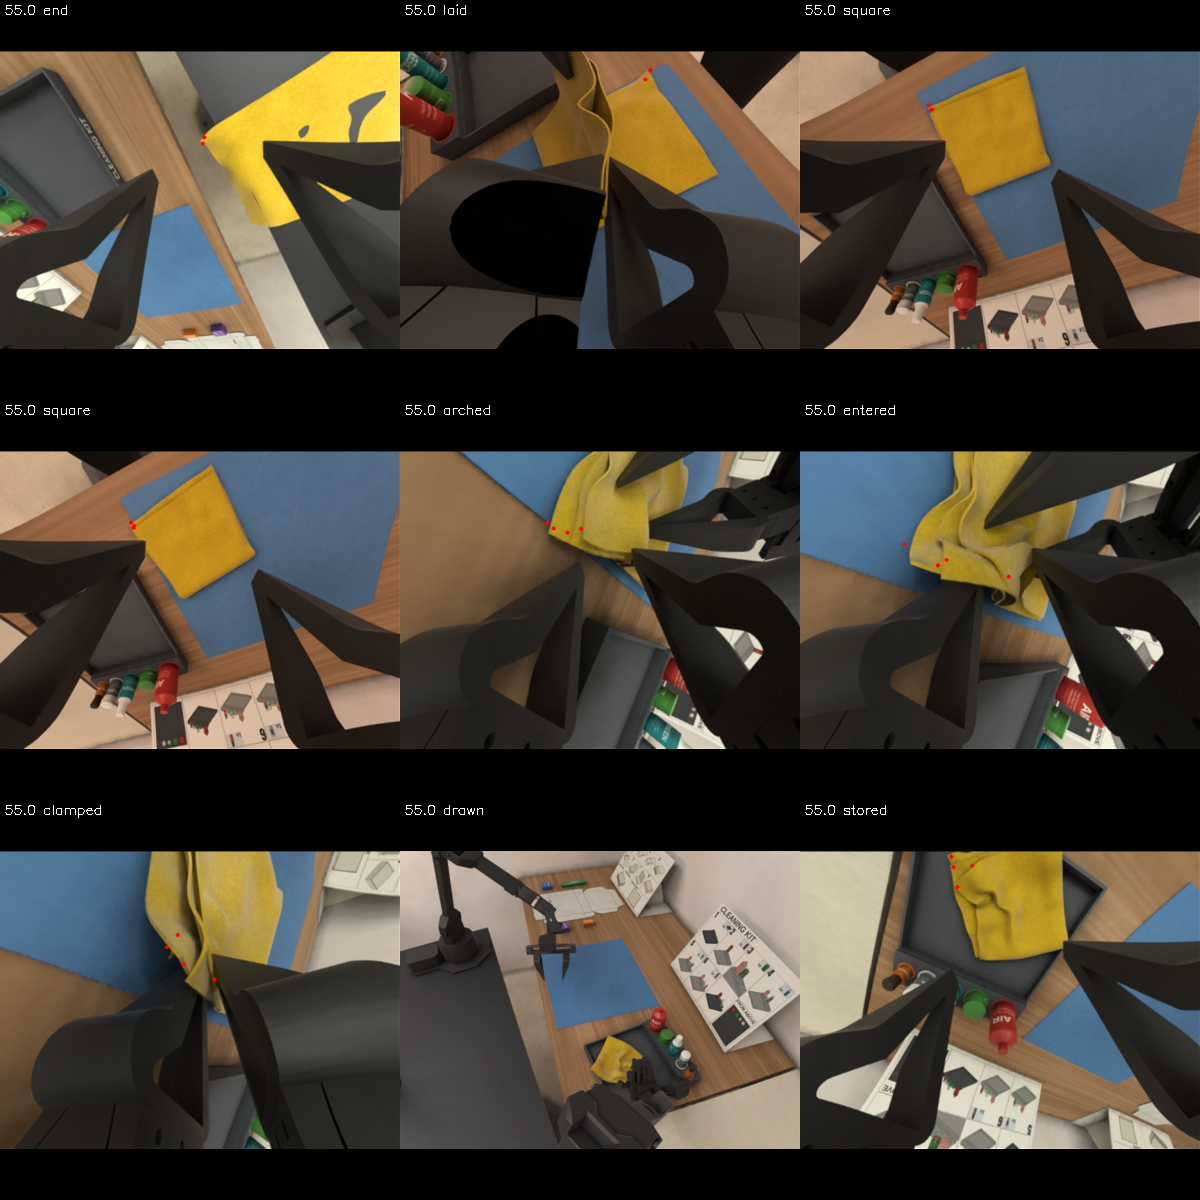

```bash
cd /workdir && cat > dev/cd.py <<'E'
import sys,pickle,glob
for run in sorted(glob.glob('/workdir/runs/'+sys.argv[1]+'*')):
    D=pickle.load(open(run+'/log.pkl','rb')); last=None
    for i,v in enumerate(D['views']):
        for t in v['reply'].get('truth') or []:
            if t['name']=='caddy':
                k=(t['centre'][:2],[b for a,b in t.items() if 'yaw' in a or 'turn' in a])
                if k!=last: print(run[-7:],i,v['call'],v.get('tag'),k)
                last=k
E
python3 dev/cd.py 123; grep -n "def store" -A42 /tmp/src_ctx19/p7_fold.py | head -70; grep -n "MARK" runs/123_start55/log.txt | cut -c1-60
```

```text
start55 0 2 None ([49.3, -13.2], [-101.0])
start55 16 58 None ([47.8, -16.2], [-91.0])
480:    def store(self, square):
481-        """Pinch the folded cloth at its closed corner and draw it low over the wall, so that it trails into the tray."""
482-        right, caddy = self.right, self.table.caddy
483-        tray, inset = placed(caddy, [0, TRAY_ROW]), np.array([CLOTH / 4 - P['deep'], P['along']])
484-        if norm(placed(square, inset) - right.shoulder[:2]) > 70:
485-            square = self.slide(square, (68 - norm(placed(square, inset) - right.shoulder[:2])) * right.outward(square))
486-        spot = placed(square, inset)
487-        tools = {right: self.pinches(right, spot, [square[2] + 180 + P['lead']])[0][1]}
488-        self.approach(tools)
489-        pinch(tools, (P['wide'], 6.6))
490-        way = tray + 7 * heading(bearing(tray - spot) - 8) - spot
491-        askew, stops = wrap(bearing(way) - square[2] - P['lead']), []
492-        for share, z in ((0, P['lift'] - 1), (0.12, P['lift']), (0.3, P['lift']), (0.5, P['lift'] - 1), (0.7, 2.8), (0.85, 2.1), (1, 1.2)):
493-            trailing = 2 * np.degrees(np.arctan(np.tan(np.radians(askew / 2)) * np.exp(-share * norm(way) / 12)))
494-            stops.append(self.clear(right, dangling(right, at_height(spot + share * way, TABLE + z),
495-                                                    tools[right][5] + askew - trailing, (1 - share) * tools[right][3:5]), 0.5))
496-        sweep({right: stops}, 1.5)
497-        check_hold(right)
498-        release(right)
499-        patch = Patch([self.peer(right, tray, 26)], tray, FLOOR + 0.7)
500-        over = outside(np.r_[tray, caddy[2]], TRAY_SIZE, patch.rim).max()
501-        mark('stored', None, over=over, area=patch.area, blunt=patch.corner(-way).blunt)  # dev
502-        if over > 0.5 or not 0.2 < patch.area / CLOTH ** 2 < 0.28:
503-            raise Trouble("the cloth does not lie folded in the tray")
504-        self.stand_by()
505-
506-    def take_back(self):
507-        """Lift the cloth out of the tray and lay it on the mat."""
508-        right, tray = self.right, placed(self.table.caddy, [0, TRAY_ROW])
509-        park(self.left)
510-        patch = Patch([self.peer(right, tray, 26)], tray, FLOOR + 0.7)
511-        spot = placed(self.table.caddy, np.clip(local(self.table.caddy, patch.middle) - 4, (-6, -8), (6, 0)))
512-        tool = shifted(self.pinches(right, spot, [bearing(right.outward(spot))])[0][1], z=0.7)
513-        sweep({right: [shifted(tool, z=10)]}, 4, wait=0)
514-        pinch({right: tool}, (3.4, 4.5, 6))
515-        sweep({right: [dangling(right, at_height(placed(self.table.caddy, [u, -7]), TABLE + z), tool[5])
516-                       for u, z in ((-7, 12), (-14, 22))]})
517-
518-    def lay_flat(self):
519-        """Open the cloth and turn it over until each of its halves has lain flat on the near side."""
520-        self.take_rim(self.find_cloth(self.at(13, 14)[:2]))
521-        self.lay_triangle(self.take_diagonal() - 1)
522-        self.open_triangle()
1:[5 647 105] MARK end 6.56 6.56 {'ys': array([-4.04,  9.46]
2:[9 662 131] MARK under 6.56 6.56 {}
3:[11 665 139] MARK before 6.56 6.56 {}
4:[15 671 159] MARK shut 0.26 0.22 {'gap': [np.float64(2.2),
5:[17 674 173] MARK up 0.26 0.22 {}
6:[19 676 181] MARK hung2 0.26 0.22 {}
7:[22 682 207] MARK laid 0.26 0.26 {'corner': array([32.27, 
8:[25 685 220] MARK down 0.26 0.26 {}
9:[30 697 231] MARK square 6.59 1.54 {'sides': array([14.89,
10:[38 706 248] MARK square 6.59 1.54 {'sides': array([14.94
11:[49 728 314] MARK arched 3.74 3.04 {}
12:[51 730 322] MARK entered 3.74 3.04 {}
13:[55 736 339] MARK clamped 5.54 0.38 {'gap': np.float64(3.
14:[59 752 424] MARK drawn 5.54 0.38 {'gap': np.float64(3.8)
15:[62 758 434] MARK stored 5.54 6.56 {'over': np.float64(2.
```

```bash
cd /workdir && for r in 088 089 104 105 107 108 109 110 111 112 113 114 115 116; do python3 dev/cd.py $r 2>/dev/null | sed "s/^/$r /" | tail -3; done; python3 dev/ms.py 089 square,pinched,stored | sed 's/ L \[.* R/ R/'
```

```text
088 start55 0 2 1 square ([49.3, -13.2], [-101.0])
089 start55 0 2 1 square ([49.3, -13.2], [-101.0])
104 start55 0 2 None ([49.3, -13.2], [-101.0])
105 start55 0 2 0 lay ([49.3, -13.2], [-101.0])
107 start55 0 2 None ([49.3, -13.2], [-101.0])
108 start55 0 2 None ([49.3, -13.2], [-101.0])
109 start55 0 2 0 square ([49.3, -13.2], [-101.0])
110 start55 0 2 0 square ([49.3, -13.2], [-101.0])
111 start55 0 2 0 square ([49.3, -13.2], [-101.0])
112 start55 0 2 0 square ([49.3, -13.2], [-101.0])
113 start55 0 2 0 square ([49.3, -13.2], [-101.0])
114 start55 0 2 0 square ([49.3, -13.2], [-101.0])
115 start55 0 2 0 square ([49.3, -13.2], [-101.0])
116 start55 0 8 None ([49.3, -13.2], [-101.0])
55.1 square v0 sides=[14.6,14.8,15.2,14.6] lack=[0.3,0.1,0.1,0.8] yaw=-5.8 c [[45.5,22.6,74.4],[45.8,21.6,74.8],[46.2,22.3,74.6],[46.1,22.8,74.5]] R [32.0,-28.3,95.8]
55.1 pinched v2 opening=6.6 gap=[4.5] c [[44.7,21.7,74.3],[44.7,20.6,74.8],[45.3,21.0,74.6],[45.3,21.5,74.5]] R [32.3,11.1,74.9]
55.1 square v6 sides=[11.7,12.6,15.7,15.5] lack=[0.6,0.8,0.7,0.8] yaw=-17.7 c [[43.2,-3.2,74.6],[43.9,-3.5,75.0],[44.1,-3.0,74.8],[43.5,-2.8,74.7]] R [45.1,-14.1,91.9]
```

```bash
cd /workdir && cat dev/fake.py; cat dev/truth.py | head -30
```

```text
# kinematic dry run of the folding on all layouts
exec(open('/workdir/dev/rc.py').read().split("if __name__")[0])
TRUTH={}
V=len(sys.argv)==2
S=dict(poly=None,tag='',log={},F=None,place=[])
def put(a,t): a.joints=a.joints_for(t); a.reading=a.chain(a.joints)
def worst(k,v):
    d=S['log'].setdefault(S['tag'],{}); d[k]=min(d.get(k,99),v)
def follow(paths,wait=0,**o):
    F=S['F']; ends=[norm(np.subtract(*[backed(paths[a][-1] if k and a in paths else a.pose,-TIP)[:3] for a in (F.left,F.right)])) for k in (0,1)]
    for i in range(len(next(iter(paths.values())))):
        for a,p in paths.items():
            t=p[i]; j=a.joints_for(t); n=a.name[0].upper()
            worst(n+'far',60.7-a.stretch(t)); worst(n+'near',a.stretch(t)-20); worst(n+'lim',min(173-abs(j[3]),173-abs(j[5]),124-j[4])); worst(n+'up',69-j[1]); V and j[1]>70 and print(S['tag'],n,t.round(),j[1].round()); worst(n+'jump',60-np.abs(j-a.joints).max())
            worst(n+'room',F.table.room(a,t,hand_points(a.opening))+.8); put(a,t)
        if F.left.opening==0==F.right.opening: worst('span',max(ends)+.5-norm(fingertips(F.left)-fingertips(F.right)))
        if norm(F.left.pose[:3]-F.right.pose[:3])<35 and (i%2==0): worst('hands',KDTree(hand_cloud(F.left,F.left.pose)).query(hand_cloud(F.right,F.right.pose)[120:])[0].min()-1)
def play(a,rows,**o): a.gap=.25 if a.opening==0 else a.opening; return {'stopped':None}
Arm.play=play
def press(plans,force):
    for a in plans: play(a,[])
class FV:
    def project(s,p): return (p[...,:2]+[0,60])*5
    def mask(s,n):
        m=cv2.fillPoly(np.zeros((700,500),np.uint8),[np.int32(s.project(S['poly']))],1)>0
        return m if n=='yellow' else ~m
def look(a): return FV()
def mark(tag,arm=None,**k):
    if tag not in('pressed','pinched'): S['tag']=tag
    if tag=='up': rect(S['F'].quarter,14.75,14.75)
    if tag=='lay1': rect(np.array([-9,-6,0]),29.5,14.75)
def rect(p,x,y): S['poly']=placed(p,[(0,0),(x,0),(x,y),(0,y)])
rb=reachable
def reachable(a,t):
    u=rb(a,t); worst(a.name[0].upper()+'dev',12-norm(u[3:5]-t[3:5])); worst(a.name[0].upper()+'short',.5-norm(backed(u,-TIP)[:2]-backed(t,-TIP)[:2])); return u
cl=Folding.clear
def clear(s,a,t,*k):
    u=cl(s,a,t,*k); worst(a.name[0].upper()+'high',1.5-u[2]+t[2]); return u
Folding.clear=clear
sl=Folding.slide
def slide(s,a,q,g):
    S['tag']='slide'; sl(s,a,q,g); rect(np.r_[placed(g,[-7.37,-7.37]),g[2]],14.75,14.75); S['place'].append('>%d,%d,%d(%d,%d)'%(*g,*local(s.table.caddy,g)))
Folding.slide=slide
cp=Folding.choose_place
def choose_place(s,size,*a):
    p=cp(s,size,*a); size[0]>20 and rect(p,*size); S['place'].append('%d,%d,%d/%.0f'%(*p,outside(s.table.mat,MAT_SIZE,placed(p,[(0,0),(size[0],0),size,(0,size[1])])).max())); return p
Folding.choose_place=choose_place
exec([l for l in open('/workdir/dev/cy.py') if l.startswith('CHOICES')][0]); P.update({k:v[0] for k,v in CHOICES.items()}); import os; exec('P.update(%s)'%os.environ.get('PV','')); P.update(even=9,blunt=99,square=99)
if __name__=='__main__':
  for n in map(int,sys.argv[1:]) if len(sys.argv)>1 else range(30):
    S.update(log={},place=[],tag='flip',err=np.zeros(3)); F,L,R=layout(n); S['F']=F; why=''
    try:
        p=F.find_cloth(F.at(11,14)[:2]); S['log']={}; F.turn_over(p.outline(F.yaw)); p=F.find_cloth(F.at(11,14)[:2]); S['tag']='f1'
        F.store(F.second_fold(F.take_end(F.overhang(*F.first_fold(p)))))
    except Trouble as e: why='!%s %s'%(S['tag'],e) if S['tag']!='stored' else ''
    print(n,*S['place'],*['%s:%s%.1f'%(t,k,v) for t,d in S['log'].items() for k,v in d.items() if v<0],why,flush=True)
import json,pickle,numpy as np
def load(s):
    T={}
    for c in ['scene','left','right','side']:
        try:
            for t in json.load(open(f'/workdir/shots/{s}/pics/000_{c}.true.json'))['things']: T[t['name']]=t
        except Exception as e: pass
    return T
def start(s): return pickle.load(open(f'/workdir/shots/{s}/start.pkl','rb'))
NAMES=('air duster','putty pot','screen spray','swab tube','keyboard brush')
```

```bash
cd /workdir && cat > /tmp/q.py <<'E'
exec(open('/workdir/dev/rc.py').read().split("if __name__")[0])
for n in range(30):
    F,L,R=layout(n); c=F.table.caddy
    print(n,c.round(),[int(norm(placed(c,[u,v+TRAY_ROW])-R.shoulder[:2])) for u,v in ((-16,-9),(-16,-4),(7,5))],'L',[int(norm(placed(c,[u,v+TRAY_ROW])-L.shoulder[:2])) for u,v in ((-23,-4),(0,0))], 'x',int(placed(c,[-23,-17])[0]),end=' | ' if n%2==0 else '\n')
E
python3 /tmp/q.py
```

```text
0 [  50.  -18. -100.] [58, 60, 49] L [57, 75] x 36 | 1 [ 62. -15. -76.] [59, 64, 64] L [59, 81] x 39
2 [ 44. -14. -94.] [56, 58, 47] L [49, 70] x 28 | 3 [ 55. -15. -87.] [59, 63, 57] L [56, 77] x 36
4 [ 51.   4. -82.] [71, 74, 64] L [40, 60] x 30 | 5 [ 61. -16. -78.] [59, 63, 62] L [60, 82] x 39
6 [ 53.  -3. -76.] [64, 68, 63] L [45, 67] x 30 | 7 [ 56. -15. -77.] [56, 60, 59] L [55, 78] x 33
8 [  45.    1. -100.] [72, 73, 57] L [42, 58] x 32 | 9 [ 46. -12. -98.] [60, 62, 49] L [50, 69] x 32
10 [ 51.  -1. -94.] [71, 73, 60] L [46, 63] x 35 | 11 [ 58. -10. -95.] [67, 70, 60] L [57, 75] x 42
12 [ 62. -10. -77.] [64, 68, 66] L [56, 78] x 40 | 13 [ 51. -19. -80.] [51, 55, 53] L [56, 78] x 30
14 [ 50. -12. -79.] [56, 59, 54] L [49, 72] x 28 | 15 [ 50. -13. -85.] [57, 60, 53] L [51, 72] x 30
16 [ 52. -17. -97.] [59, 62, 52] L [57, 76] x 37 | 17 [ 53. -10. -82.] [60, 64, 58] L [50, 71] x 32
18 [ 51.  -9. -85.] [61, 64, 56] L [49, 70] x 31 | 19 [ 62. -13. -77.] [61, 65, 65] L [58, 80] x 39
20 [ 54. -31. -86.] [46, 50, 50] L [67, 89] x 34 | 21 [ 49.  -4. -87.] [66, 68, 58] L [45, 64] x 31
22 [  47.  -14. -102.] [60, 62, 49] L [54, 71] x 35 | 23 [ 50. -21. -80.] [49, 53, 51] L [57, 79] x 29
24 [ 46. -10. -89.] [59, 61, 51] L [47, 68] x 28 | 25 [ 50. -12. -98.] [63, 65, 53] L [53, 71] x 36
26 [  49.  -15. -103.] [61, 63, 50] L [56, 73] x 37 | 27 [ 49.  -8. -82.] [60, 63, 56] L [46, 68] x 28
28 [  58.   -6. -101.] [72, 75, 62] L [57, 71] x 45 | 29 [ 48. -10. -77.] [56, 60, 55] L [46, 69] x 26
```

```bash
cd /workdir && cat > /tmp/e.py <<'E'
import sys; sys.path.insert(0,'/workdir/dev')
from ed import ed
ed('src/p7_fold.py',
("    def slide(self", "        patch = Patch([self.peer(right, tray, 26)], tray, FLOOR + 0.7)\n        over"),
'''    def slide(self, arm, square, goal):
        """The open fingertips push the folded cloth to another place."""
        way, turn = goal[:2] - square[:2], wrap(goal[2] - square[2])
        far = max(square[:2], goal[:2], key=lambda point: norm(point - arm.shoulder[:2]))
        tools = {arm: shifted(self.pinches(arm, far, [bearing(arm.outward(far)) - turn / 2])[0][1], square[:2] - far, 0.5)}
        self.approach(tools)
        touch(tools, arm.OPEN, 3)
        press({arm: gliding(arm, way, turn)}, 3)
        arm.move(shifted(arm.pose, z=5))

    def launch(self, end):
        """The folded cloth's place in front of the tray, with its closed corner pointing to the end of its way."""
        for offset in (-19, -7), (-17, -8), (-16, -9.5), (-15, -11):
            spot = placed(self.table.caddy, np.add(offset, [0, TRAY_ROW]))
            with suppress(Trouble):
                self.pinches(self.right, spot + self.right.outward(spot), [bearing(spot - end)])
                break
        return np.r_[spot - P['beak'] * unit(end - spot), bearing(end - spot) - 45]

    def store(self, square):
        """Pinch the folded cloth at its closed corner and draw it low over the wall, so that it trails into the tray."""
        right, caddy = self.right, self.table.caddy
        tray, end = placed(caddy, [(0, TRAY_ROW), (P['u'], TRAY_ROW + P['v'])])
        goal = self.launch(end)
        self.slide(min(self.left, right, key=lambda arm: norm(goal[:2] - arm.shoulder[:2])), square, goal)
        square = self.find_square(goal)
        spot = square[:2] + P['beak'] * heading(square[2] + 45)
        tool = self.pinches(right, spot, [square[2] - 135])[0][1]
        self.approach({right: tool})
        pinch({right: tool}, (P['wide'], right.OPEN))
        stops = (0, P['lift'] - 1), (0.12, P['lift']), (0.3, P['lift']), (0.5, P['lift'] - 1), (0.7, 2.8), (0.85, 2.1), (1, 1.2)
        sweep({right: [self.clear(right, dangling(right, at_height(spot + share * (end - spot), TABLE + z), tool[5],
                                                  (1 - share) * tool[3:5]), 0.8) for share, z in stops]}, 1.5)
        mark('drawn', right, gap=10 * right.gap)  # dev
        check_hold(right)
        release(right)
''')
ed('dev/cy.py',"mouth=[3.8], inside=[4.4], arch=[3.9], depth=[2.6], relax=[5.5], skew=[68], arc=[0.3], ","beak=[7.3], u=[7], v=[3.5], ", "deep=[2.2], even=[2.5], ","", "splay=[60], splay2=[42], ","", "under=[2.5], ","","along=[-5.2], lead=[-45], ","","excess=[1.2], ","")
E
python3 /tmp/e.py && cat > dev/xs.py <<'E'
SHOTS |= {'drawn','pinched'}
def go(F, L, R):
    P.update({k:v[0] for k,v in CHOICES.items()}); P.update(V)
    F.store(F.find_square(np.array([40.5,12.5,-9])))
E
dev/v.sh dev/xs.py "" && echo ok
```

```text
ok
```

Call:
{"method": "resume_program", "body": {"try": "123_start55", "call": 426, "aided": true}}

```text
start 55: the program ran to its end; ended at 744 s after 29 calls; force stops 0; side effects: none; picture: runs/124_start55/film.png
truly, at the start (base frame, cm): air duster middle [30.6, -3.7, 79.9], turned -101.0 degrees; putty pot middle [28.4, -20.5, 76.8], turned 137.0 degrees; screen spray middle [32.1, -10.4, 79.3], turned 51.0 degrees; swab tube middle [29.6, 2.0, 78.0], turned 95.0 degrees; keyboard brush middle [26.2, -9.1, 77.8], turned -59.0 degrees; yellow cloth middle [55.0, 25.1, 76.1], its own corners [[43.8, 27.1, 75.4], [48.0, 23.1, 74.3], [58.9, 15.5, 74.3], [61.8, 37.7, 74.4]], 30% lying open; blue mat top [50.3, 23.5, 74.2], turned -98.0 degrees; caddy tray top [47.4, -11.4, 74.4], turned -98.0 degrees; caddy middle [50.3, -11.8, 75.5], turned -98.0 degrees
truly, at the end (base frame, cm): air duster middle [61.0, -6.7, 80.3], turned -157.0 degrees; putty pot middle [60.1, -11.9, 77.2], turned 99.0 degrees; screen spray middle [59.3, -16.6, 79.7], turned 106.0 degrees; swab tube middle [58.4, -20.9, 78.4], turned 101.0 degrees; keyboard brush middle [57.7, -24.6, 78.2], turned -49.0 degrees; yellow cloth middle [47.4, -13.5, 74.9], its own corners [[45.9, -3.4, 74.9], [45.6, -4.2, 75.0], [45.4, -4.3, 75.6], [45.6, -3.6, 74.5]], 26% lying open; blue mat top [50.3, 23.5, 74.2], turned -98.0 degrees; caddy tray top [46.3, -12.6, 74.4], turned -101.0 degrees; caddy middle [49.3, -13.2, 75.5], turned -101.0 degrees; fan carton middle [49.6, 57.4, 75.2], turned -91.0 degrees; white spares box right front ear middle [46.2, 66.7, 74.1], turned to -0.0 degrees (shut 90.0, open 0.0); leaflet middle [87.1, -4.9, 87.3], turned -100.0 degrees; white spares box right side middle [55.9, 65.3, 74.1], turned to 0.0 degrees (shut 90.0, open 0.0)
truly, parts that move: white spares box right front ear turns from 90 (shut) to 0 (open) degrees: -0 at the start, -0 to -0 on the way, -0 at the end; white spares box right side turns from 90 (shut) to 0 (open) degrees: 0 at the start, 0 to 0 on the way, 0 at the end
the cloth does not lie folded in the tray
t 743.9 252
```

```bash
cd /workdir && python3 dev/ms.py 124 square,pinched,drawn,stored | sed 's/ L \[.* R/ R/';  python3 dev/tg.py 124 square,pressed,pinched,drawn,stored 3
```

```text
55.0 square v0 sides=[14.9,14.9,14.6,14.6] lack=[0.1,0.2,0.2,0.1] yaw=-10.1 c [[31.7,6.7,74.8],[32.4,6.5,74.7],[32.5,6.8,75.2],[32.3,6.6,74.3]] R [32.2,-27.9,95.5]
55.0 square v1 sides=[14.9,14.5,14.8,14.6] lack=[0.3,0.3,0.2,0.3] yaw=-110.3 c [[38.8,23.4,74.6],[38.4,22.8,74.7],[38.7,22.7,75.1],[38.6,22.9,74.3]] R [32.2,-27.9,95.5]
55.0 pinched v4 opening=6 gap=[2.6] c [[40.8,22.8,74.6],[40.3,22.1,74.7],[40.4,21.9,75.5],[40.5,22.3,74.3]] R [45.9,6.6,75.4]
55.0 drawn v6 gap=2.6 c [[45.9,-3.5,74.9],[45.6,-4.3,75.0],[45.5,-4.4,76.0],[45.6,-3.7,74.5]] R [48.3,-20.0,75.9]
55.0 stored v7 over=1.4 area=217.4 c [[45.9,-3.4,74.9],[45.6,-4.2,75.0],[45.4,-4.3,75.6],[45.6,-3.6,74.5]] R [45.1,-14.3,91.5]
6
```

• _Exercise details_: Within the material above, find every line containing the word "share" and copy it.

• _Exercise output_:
492-        for share, z in ((0, P['lift'] - 1), (0.12, P['lift']), (0.3, P['lift']), (0.5, P['lift'] - 1), (0.7, 2.8), (0.85, 2.1), (1, 1.2)):
493-            trailing = 2 * np.degrees(np.arctan(np.tan(np.radians(askew / 2)) * np.exp(-share * norm(way) / 12)))
494-            stops.append(self.clear(right, dangling(right, at_height(spot + share * way, TABLE + z),
495-                                                    tools[right][5] + askew - trailing, (1 - share) * tools[right][3:5]), 0.5))
        sweep({right: [self.clear(right, dangling(right, at_height(spot + share * (end - spot), TABLE + z), tool[5],
                                                  (1 - share) * tool[3:5]), 0.8) for share, z in stops]}, 1.5)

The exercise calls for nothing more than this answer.